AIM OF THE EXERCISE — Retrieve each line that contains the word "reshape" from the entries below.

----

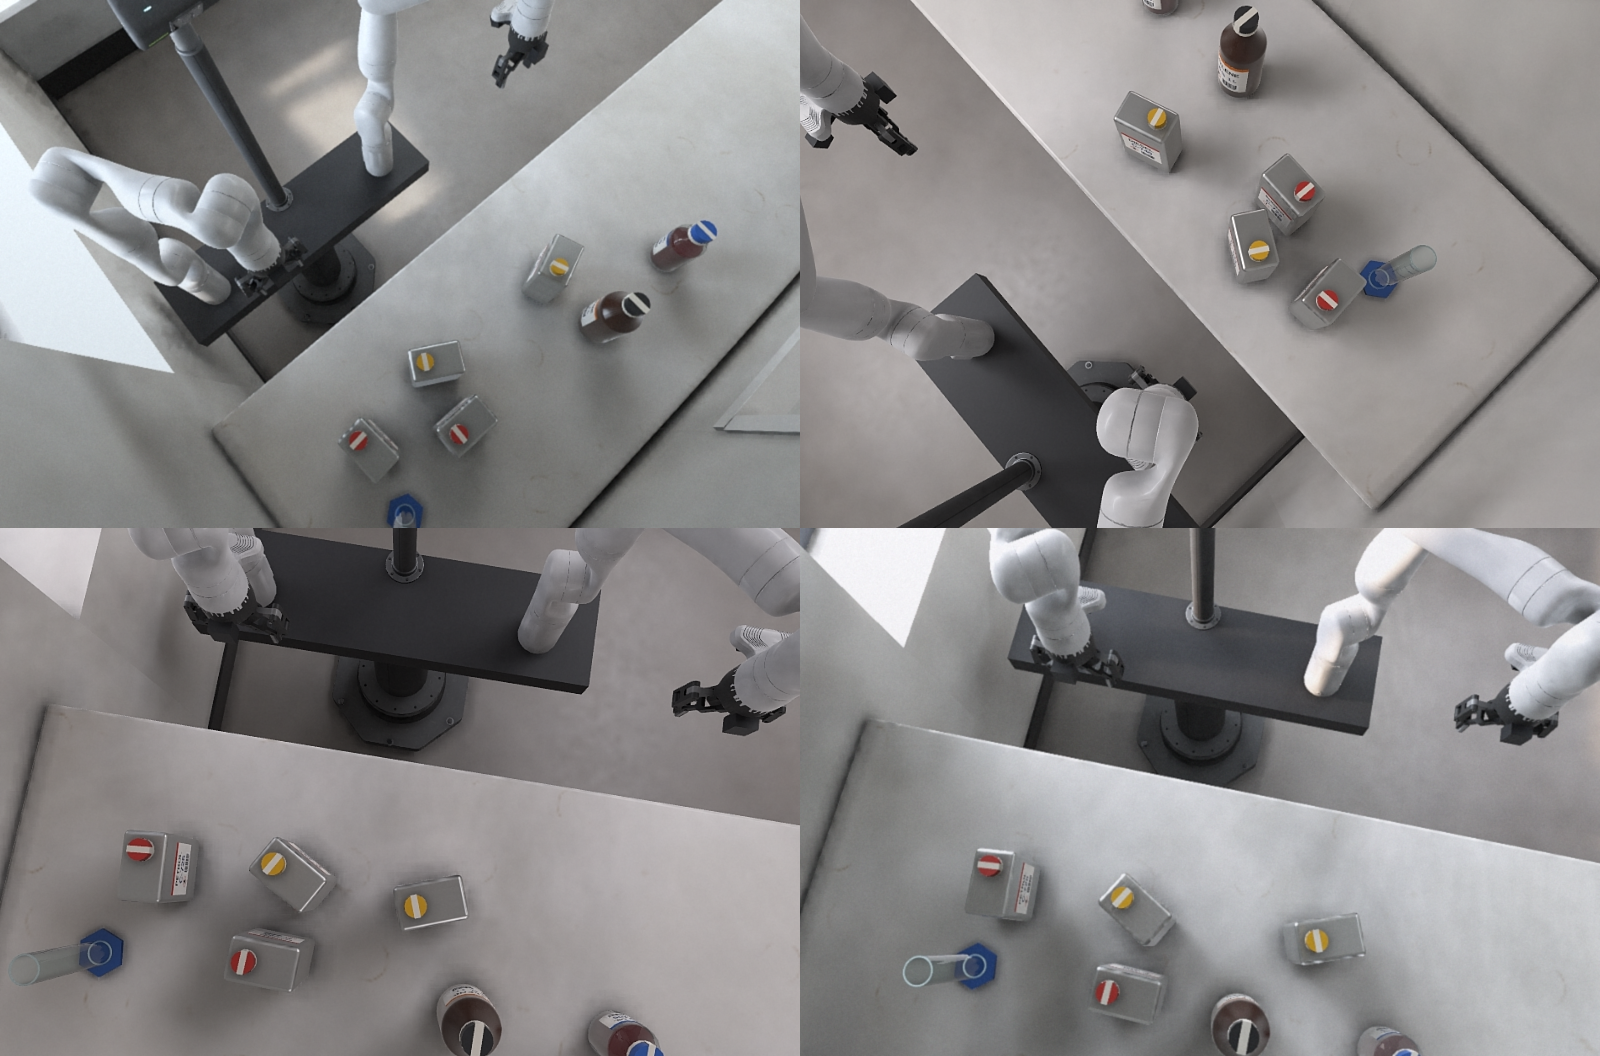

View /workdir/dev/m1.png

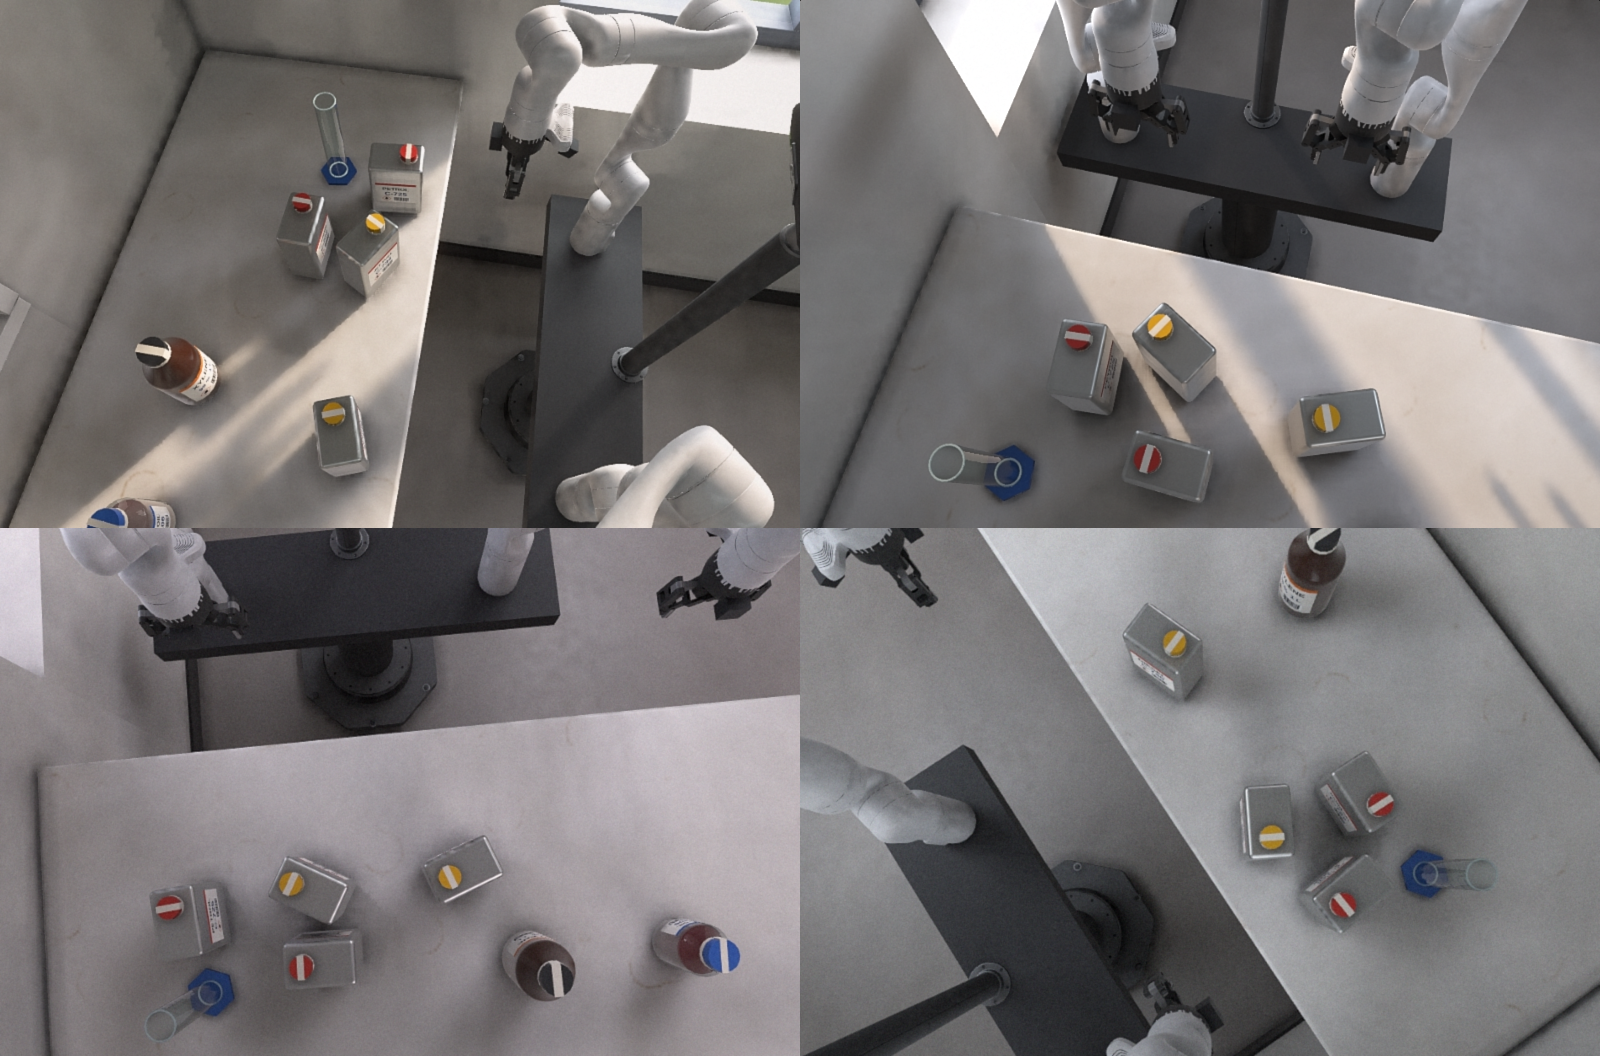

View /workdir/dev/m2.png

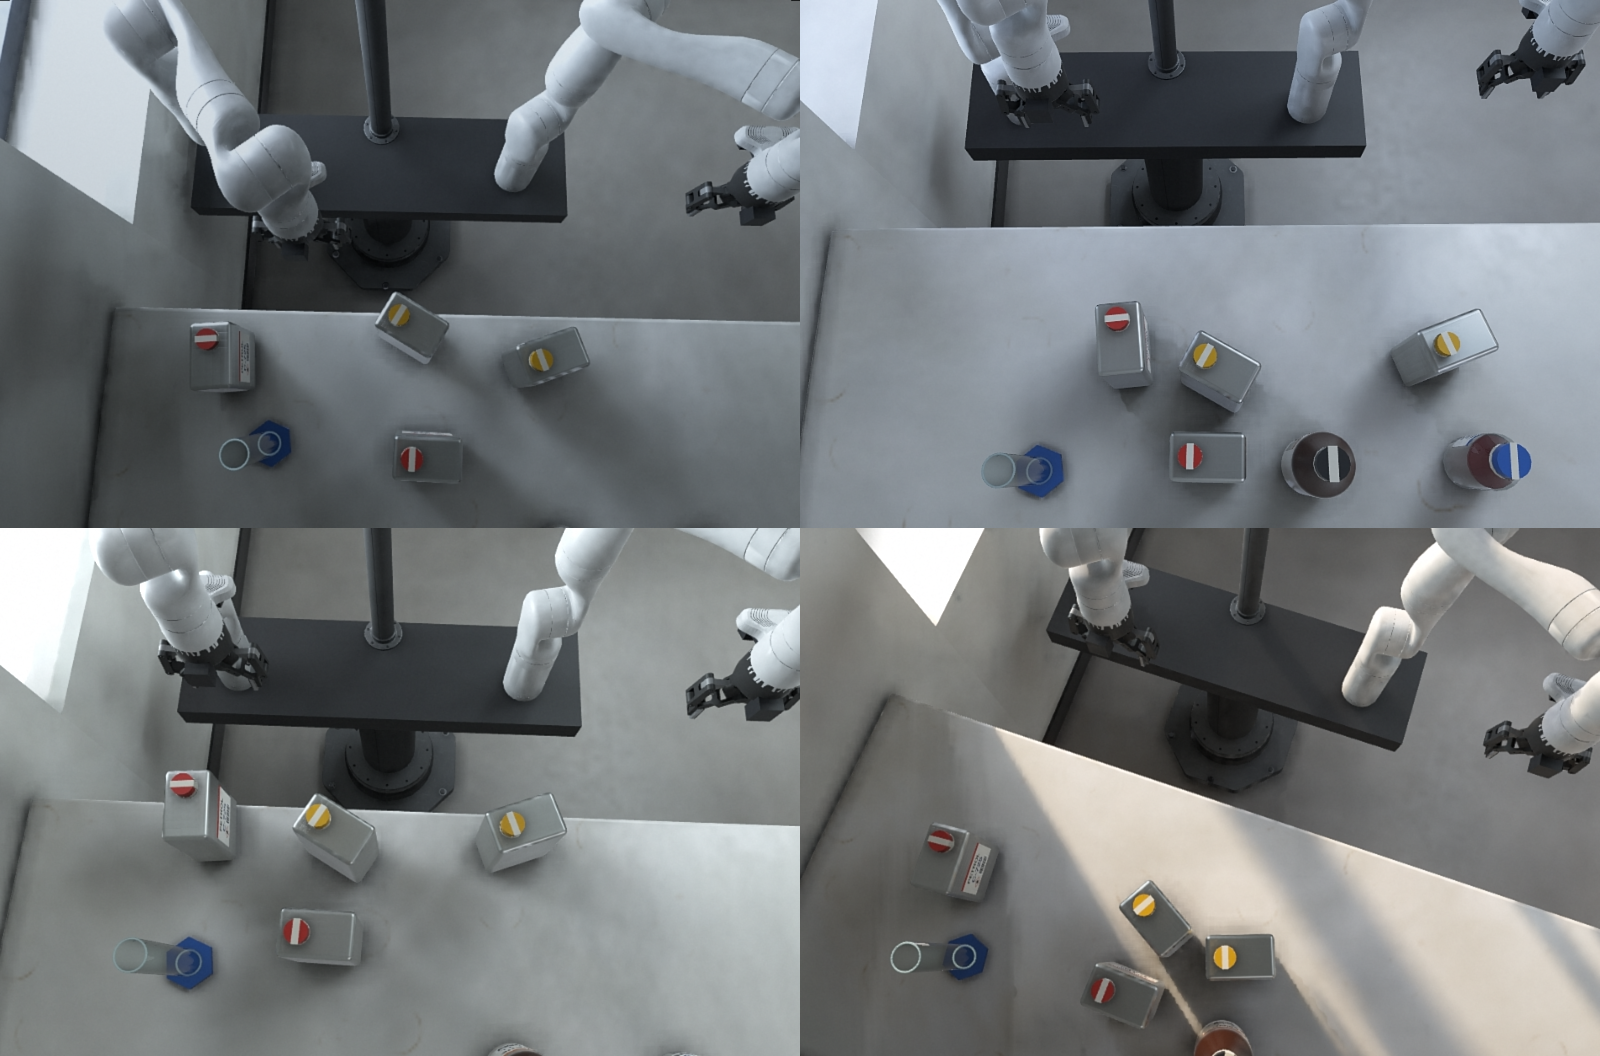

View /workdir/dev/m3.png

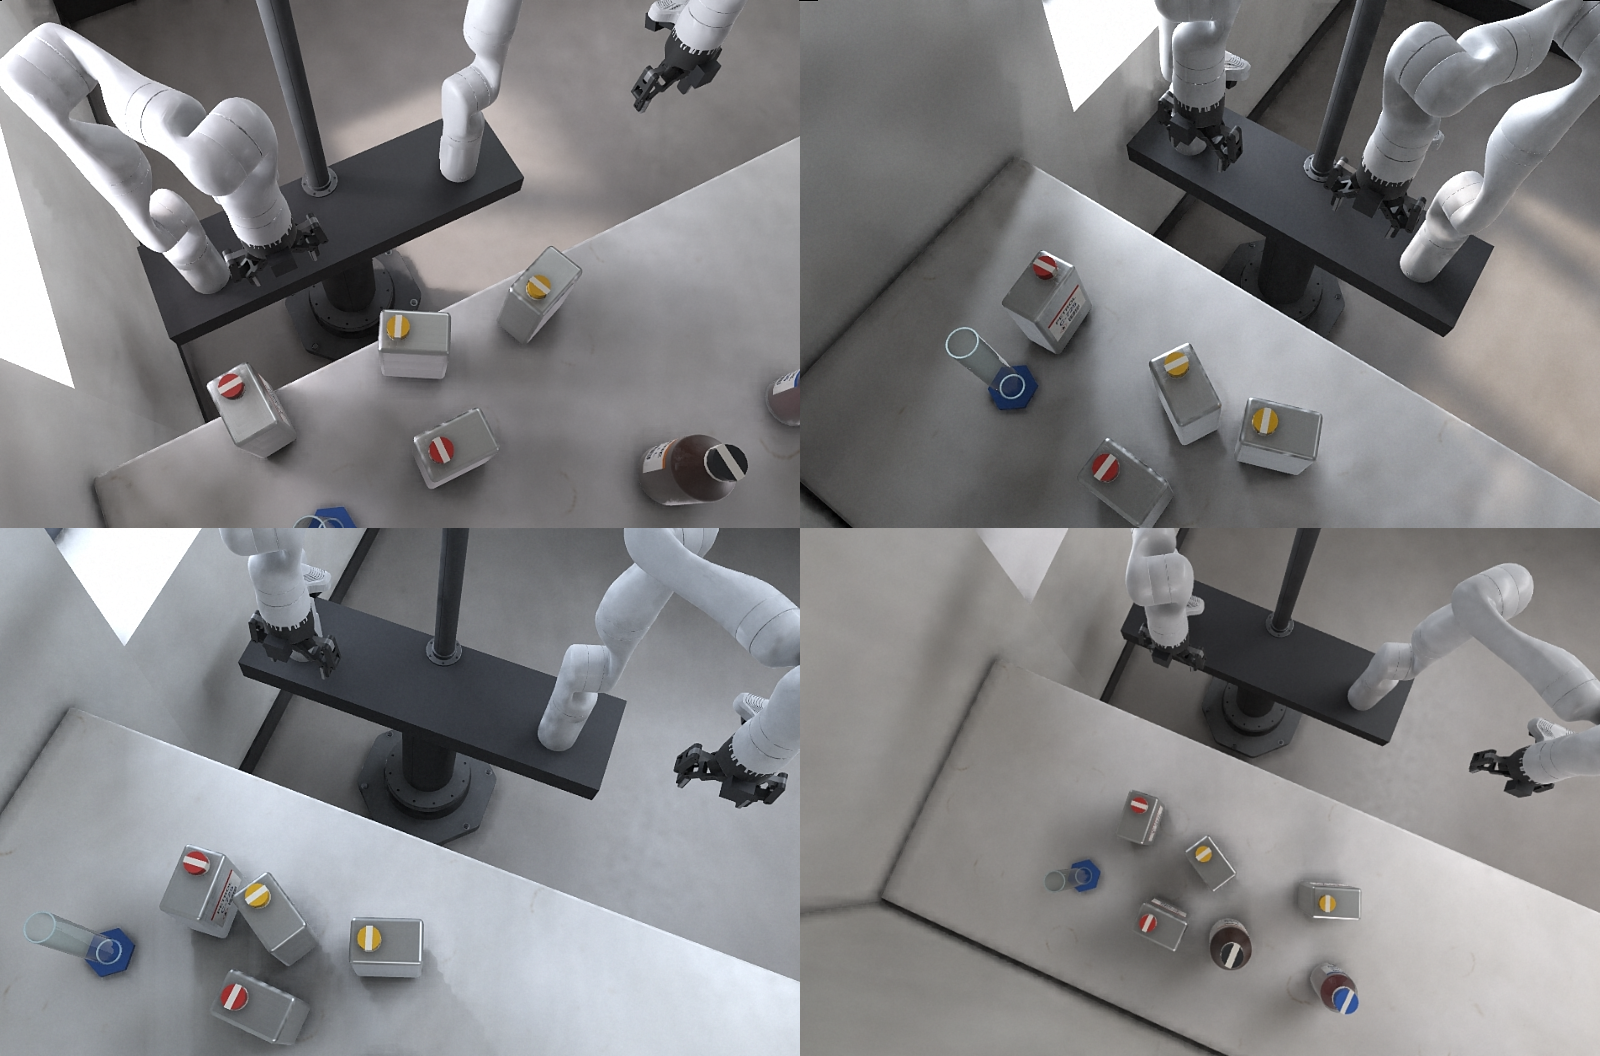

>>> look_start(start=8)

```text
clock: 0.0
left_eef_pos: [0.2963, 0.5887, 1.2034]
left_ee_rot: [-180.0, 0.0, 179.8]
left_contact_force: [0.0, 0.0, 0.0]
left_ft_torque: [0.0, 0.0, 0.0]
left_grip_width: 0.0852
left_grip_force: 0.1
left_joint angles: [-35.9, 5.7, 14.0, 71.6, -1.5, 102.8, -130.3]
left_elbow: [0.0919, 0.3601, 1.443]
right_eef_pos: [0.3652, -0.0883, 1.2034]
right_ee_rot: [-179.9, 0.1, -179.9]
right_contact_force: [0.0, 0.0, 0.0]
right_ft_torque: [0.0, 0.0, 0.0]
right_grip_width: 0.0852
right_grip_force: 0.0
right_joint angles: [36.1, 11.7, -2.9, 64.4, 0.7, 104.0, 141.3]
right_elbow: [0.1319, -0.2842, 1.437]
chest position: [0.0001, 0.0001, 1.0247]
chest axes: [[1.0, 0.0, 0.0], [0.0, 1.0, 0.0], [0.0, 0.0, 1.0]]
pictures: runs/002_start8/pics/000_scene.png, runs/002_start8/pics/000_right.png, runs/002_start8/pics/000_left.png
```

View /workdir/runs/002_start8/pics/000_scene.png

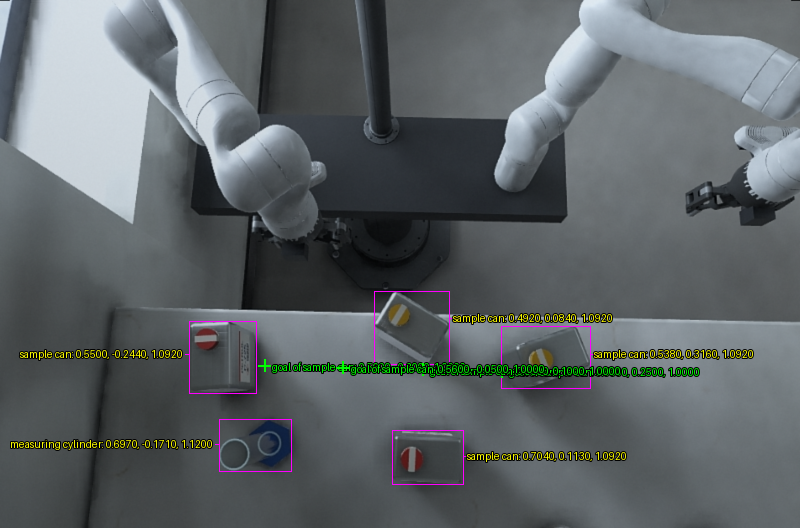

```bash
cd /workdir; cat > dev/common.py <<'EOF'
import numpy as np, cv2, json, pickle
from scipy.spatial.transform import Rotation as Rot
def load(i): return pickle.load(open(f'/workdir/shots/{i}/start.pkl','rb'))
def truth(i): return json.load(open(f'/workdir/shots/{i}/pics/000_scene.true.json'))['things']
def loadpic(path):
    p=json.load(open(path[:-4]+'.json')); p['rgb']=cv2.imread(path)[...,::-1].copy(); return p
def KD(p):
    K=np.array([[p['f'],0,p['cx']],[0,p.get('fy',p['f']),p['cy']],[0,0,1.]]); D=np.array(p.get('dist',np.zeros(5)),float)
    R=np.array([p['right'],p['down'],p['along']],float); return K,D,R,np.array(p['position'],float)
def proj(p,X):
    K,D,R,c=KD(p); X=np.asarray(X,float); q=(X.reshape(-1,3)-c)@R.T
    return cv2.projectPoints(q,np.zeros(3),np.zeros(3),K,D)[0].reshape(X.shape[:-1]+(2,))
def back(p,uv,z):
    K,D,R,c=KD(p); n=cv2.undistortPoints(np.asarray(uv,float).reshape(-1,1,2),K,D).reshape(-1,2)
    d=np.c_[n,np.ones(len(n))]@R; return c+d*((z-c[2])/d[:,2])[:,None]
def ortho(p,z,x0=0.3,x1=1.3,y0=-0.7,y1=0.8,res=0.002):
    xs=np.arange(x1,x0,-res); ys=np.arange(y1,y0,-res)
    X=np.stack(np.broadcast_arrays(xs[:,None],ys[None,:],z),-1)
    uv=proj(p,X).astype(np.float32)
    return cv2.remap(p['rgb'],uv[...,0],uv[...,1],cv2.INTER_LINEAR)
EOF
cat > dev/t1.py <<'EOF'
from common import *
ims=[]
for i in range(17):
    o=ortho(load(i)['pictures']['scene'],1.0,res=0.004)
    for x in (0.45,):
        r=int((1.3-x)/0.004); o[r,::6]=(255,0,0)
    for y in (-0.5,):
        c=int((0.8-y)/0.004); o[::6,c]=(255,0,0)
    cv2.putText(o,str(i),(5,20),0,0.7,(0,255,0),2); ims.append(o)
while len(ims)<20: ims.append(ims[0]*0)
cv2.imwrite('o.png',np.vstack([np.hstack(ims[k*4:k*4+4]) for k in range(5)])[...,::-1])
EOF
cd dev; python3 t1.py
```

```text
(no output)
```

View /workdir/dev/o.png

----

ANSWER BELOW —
    K,D,R,c=KD(p); X=np.asarray(X,float); q=(X.reshape(-1,3)-c)@R.T
    return cv2.projectPoints(q,np.zeros(3),np.zeros(3),K,D)[0].reshape(X.shape[:-1]+(2,))
    K,D,R,c=KD(p); n=cv2.undistortPoints(np.asarray(uv,float).reshape(-1,1,2),K,D).reshape(-1,2)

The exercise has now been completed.